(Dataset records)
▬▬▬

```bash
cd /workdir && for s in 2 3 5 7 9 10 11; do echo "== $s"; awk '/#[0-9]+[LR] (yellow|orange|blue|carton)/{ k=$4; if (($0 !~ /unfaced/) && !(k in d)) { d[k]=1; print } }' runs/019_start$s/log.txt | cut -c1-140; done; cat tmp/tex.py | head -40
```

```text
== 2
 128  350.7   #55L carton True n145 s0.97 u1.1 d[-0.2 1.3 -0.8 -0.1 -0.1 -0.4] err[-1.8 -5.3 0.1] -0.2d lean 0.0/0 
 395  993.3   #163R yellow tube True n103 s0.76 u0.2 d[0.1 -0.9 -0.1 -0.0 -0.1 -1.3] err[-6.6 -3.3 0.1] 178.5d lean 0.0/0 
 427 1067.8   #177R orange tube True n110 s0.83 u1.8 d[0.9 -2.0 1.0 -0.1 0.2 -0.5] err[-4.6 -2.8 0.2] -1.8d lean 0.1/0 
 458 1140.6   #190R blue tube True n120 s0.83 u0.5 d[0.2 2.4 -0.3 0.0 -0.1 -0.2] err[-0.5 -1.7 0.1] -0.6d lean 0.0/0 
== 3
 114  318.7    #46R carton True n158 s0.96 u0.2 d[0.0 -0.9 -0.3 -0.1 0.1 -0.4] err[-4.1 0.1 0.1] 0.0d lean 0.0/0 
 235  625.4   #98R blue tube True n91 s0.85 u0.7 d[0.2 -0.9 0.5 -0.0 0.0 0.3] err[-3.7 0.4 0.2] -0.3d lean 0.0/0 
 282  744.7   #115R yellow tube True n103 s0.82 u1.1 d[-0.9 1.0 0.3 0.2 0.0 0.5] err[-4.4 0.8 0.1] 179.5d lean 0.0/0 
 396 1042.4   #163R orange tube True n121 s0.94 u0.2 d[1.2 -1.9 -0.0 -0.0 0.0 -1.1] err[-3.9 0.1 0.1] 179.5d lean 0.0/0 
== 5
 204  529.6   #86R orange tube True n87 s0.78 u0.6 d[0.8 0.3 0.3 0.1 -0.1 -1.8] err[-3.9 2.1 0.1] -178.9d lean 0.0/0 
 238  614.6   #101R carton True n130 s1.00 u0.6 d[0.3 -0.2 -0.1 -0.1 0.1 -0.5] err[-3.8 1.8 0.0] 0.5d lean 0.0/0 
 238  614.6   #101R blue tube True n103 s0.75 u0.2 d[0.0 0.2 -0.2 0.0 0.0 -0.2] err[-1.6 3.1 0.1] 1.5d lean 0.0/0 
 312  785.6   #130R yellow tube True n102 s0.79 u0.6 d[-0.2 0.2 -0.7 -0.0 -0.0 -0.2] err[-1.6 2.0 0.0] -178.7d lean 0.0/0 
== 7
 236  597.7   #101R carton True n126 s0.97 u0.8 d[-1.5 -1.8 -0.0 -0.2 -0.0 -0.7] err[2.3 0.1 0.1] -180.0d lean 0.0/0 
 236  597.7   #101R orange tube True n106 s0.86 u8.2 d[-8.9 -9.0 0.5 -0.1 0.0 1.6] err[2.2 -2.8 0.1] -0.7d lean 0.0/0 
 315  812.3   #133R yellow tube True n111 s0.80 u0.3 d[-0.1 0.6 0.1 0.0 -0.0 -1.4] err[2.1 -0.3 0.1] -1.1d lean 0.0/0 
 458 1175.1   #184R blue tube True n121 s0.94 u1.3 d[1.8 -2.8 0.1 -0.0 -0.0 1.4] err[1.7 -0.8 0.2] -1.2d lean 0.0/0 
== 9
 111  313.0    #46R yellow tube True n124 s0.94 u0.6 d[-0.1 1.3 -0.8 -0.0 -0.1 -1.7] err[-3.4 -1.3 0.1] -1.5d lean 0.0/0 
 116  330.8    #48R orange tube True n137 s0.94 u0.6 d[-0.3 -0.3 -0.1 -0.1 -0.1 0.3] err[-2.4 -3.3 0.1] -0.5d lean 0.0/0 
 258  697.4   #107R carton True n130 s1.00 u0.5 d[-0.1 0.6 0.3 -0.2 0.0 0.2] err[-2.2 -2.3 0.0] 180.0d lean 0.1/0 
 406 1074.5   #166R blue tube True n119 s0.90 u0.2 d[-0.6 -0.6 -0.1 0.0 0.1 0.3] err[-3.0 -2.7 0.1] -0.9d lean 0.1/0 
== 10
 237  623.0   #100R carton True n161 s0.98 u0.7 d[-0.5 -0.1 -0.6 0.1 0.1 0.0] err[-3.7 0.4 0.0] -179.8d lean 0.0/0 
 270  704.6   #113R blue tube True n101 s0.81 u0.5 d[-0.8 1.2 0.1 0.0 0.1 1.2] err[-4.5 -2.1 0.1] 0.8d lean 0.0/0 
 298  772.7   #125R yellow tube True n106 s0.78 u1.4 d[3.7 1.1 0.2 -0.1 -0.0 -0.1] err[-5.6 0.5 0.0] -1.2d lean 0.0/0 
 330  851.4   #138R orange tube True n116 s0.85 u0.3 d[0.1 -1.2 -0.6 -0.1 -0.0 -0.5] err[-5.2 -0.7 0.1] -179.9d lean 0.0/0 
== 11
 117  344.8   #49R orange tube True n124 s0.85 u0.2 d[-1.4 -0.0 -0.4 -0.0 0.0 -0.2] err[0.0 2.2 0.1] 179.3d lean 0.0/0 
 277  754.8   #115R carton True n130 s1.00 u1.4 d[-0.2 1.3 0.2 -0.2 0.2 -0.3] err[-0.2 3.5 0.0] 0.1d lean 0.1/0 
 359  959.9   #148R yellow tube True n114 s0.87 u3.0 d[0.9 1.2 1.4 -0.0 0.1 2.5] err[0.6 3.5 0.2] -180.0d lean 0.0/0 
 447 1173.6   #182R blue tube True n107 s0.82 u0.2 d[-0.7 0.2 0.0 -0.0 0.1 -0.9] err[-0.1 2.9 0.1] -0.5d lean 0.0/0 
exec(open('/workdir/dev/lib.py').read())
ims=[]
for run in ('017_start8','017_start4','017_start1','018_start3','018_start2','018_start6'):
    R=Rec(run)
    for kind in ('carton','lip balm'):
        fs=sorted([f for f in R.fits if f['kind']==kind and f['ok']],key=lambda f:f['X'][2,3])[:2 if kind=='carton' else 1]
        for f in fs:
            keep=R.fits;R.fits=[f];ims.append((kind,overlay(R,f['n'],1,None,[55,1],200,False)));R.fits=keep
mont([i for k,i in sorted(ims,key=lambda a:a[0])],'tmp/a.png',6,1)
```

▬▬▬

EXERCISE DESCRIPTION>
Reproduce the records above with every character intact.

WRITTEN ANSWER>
```bash
cd /workdir && for s in 2 3 5 7 9 10 11; do echo "== $s"; awk '/#[0-9]+[LR] (yellow|orange|blue|carton)/{ k=$4; if (($0 !~ /unfaced/) && !(k in d)) { d[k]=1; print } }' runs/019_start$s/log.txt | cut -c1-140; done; cat tmp/tex.py | head -40
```

```text
== 2
 128  350.7   #55L carton True n145 s0.97 u1.1 d[-0.2 1.3 -0.8 -0.1 -0.1 -0.4] err[-1.8 -5.3 0.1] -0.2d lean 0.0/0 
 395  993.3   #163R yellow tube True n103 s0.76 u0.2 d[0.1 -0.9 -0.1 -0.0 -0.1 -1.3] err[-6.6 -3.3 0.1] 178.5d lean 0.0/0 
 427 1067.8   #177R orange tube True n110 s0.83 u1.8 d[0.9 -2.0 1.0 -0.1 0.2 -0.5] err[-4.6 -2.8 0.2] -1.8d lean 0.1/0 
 458 1140.6   #190R blue tube True n120 s0.83 u0.5 d[0.2 2.4 -0.3 0.0 -0.1 -0.2] err[-0.5 -1.7 0.1] -0.6d lean 0.0/0 
== 3
 114  318.7    #46R carton True n158 s0.96 u0.2 d[0.0 -0.9 -0.3 -0.1 0.1 -0.4] err[-4.1 0.1 0.1] 0.0d lean 0.0/0 
 235  625.4   #98R blue tube True n91 s0.85 u0.7 d[0.2 -0.9 0.5 -0.0 0.0 0.3] err[-3.7 0.4 0.2] -0.3d lean 0.0/0 
 282  744.7   #115R yellow tube True n103 s0.82 u1.1 d[-0.9 1.0 0.3 0.2 0.0 0.5] err[-4.4 0.8 0.1] 179.5d lean 0.0/0 
 396 1042.4   #163R orange tube True n121 s0.94 u0.2 d[1.2 -1.9 -0.0 -0.0 0.0 -1.1] err[-3.9 0.1 0.1] 179.5d lean 0.0/0 
== 5
 204  529.6   #86R orange tube True n87 s0.78 u0.6 d[0.8 0.3 0.3 0.1 -0.1 -1.8] err[-3.9 2.1 0.1] -178.9d lean 0.0/0 
 238  614.6   #101R carton True n130 s1.00 u0.6 d[0.3 -0.2 -0.1 -0.1 0.1 -0.5] err[-3.8 1.8 0.0] 0.5d lean 0.0/0 
 238  614.6   #101R blue tube True n103 s0.75 u0.2 d[0.0 0.2 -0.2 0.0 0.0 -0.2] err[-1.6 3.1 0.1] 1.5d lean 0.0/0 
 312  785.6   #130R yellow tube True n102 s0.79 u0.6 d[-0.2 0.2 -0.7 -0.0 -0.0 -0.2] err[-1.6 2.0 0.0] -178.7d lean 0.0/0 
== 7
 236  597.7   #101R carton True n126 s0.97 u0.8 d[-1.5 -1.8 -0.0 -0.2 -0.0 -0.7] err[2.3 0.1 0.1] -180.0d lean 0.0/0 
 236  597.7   #101R orange tube True n106 s0.86 u8.2 d[-8.9 -9.0 0.5 -0.1 0.0 1.6] err[2.2 -2.8 0.1] -0.7d lean 0.0/0 
 315  812.3   #133R yellow tube True n111 s0.80 u0.3 d[-0.1 0.6 0.1 0.0 -0.0 -1.4] err[2.1 -0.3 0.1] -1.1d lean 0.0/0 
 458 1175.1   #184R blue tube True n121 s0.94 u1.3 d[1.8 -2.8 0.1 -0.0 -0.0 1.4] err[1.7 -0.8 0.2] -1.2d lean 0.0/0 
== 9
 111  313.0    #46R yellow tube True n124 s0.94 u0.6 d[-0.1 1.3 -0.8 -0.0 -0.1 -1.7] err[-3.4 -1.3 0.1] -1.5d lean 0.0/0 
 116  330.8    #48R orange tube True n137 s0.94 u0.6 d[-0.3 -0.3 -0.1 -0.1 -0.1 0.3] err[-2.4 -3.3 0.1] -0.5d lean 0.0/0 
 258  697.4   #107R carton True n130 s1.00 u0.5 d[-0.1 0.6 0.3 -0.2 0.0 0.2] err[-2.2 -2.3 0.0] 180.0d lean 0.1/0 
 406 1074.5   #166R blue tube True n119 s0.90 u0.2 d[-0.6 -0.6 -0.1 0.0 0.1 0.3] err[-3.0 -2.7 0.1] -0.9d lean 0.1/0 
== 10
 237  623.0   #100R carton True n161 s0.98 u0.7 d[-0.5 -0.1 -0.6 0.1 0.1 0.0] err[-3.7 0.4 0.0] -179.8d lean 0.0/0 
 270  704.6   #113R blue tube True n101 s0.81 u0.5 d[-0.8 1.2 0.1 0.0 0.1 1.2] err[-4.5 -2.1 0.1] 0.8d lean 0.0/0 
 298  772.7   #125R yellow tube True n106 s0.78 u1.4 d[3.7 1.1 0.2 -0.1 -0.0 -0.1] err[-5.6 0.5 0.0] -1.2d lean 0.0/0 
 330  851.4   #138R orange tube True n116 s0.85 u0.3 d[0.1 -1.2 -0.6 -0.1 -0.0 -0.5] err[-5.2 -0.7 0.1] -179.9d lean 0.0/0 
== 11
 117  344.8   #49R orange tube True n124 s0.85 u0.2 d[-1.4 -0.0 -0.4 -0.0 0.0 -0.2] err[0.0 2.2 0.1] 179.3d lean 0.0/0 
 277  754.8   #115R carton True n130 s1.00 u1.4 d[-0.2 1.3 0.2 -0.2 0.2 -0.3] err[-0.2 3.5 0.0] 0.1d lean 0.1/0 
 359  959.9   #148R yellow tube True n114 s0.87 u3.0 d[0.9 1.2 1.4 -0.0 0.1 2.5] err[0.6 3.5 0.2] -180.0d lean 0.0/0 
 447 1173.6   #182R blue tube True n107 s0.82 u0.2 d[-0.7 0.2 0.0 -0.0 0.1 -0.9] err[-0.1 2.9 0.1] -0.5d lean 0.0/0 
exec(open('/workdir/dev/lib.py').read())
ims=[]
for run in ('017_start8','017_start4','017_start1','018_start3','018_start2','018_start6'):
    R=Rec(run)
    for kind in ('carton','lip balm'):
        fs=sorted([f for f in R.fits if f['kind']==kind and f['ok']],key=lambda f:f['X'][2,3])[:2 if kind=='carton' else 1]
        for f in fs:
            keep=R.fits;R.fits=[f];ims.append((kind,overlay(R,f['n'],1,None,[55,1],200,False)));R.fits=keep
mont([i for k,i in sorted(ims,key=lambda a:a[0])],'tmp/a.png',6,1)
```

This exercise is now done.